Parmi les personnes citées figure aussi un certain «Bob Marley», chef mercenaire libérien engagé par Laurent Gbagbo et responsable d’au moins 120 morts dans l’ouest du pays – des massacres de «nordistes». Denis Maho Glofiéhi, lui, a dirigé les milices pro-Gbagbo dans l’ouest du pays et participé aux exactions commises à Abidjan (capitale économique de la Côte d’Ivoire) pendant la crise post-électorale. Quant à Pierre Brou Amessan, il est épinglé par HRW en tant que directeur général de la Radio-télévision ivoirienne (RTI), média d’Etat ayant appelé à des violences contre les gens du nord et les personnels des Nations unies.
Une liste tenue secrète
Fait troublant, HRW rappelle qu’une commission d’enquête internationale a publié en juin 2011 un rapport commandé par le Conseil des droits de l’homme des Nations unies, à la demande du gouvernement Ouattara. Ce rapport comporte en annexe une liste de noms de personnes soupçonnées d’avoir trempé dans des crimes graves, et qui devraient faire l’objet d’une enquête.
HRW révèle que cette annexe, transmise à Luis Moreno-Ocampo, le procureur de la CPI, n’a pas été communiquée aux autorités ivoiriennes. Pourquoi? Sans doute pour préserver un équilibre politique encore précaire, et éviter de mettre le feu aux poudres en Côte d’Ivoire. Alors que les FRCI s’intègrent dans les Forces armées nationales de Côte d’Ivoire (Fanci), les fauteurs de troubles disposent encore d’une certaine capacité de nuisance, à des postes importants.
HRW n’en a pas moins appelé les Nations unies à remettre l’annexe au président Alassane Ouattara, au ministre de la Justice Jeannot Ahoussou, ainsi qu’aux procureurs d’Abidjan et Daloa, «pour garantir que justice soit faite».
Le rapport de HRW ne met pas directement en cause Guillaume Soro, ancien chef rebelle et Premier ministre d’Alassane Ouattara, qui ne pouvait pas ignorer l’étendue des exactions commises par les FRCI.
Ce document, qui va faire couler beaucoup d’encre, met cependant le doigt sur un point sensible: il estime en effet que des responsables du camp Ouattara ainsi que des diplomates étrangers proches du gouvernement (sans citer la France), ont «parfois sous-entendu dans leurs déclarations que si les FRCI avaient commis des actes regrettables, ceux-ci étaient moins condamnables que ceux perpétrés par les forces de Gbagbo».

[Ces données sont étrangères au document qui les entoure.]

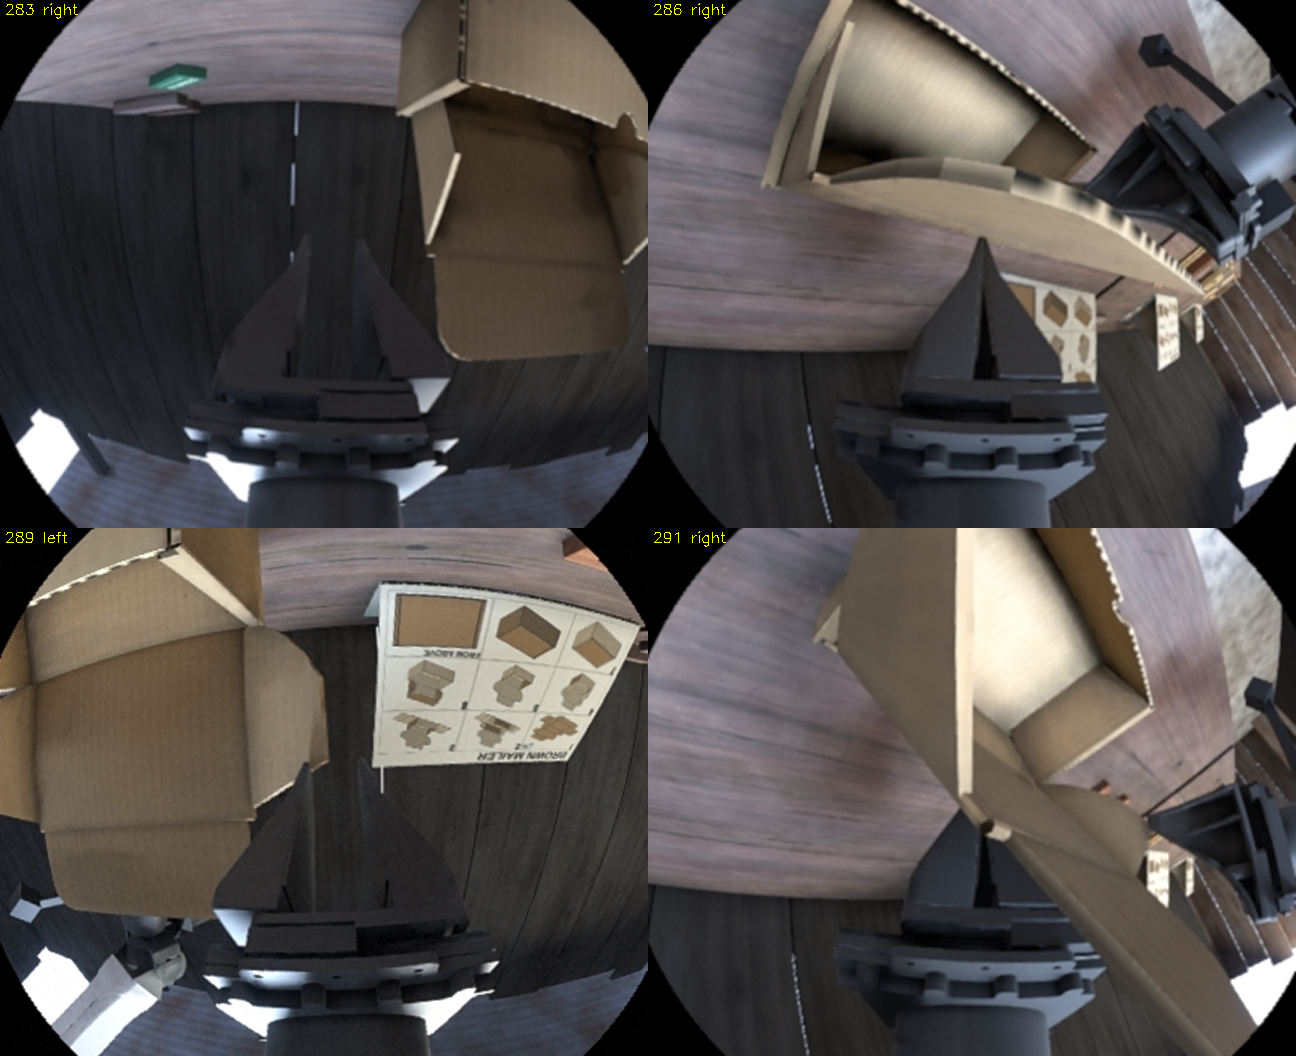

HRW s’en tient évidemment à la défense de toutes les victimes du conflit, et plante une écharde de taille dans le talon de Ouattara. Le président ivoirien ne pourra pas faire comme si le rapport n’existait pas. Les éventuelles poursuites de la CPI contre son propre camp vont lui permettre de laisser à d’autres la tâche de faire le ménage, mais risquent aussi de le déstabiliser – certains pouvant être tentés de s’emparer du pouvoir ou de le liquider.
Le retour de Charles Blé Goudé
Charles Blé Goudé ne s’y est pas trompé: il s’est empressé d’exploiter la nouvelle donne créée par le rapport de HRW. Dans un message diffusé le 5 octobre, il dénonce une situation sécuritaire encore hasardeuse pour les partisans réels ou supposés de Laurent Gbagbo. Et Blé Goudé «d’exiger» une nouvelle composition et une «dépolitisation» de la Commission électorale indépendante (CEI), «le retour dans les casernes des policiers et gendarmes, le désarmement des FRCI, la restitution des domiciles des cadres pro-Gbagbo illégalement occupés par des hommes en armes, le report des législatives pour créer des conditions qui les rendent justes, libres et transparentes.»
Charles Blé Goudé, contre qui la justice ivoirienne a délivré un mandat d’arrêt international, devrait bientôt être visé par la CPI. Il n’est plus en mesure «d’exiger» quoi que ce soit. Le fait qu’il cherche encore à tirer parti des faiblesses du régime actuel n’en reste pas moins frappant. Les radicaux du FPI (Front populaire ivoirien) n’ont pas forcément dit leur dernier mot.